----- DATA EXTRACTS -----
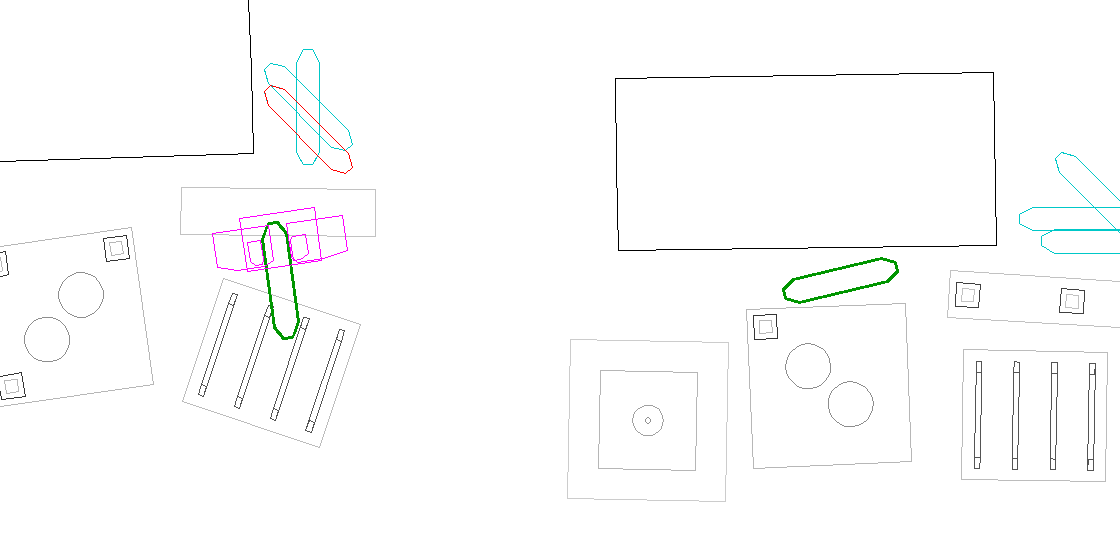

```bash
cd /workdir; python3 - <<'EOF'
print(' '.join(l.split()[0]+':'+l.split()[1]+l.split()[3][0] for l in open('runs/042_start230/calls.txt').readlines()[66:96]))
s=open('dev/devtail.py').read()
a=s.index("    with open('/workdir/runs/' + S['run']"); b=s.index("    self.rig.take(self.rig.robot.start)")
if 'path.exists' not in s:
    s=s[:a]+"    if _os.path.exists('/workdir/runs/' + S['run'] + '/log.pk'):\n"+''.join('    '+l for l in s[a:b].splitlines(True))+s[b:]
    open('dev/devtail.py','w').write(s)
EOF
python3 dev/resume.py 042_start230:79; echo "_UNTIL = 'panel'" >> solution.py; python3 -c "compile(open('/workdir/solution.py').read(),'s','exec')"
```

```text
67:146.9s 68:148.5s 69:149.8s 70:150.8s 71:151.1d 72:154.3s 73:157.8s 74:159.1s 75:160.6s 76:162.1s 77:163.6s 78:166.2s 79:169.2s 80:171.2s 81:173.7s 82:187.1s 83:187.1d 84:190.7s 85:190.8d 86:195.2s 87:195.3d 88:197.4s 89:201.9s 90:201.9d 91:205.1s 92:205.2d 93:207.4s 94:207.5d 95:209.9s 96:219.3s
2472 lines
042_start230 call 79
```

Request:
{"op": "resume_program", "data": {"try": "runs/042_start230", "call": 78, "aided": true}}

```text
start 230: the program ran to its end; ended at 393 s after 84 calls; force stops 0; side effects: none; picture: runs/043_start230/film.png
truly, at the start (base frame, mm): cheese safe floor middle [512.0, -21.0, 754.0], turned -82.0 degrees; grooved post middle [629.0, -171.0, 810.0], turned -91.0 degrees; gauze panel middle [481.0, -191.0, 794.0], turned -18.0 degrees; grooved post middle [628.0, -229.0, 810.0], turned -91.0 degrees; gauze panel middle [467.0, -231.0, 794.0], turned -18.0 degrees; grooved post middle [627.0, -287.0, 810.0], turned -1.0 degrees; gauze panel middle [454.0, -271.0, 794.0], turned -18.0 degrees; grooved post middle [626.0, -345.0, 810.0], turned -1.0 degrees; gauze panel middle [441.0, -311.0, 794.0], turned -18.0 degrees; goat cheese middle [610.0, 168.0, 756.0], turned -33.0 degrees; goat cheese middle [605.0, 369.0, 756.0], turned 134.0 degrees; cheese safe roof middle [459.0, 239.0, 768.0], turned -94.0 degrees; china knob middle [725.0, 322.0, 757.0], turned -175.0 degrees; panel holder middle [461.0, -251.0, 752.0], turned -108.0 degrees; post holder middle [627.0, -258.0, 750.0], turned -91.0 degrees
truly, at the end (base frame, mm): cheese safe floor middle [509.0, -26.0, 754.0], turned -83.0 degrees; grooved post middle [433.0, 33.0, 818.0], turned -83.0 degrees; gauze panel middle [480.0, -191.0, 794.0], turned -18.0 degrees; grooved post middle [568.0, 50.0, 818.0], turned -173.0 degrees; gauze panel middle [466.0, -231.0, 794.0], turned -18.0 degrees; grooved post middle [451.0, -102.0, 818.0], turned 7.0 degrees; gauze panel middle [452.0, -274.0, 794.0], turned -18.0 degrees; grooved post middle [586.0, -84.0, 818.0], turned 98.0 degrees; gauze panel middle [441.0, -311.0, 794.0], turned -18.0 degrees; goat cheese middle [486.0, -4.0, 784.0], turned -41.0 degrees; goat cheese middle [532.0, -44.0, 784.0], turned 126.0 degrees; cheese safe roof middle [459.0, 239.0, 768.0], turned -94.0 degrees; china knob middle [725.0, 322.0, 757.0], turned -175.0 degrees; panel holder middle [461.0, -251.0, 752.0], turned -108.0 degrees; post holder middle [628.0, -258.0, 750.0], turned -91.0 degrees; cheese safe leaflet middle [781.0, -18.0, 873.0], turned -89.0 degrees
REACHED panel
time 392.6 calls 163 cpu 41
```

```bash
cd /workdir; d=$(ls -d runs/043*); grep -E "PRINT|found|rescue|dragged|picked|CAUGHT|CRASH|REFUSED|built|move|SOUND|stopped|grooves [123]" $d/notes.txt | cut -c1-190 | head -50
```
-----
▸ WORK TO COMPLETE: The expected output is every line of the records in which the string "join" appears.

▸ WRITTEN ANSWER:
print(' '.join(l.split()[0]+':'+l.split()[1]+l.split()[3][0] for l in open('runs/042_start230/calls.txt').readlines()[66:96]))
    s=s[:a]+"    if _os.path.exists('/workdir/runs/' + S['run'] + '/log.pk'):\n"+''.join('    '+l for l in s[a:b].splitlines(True))+s[b:]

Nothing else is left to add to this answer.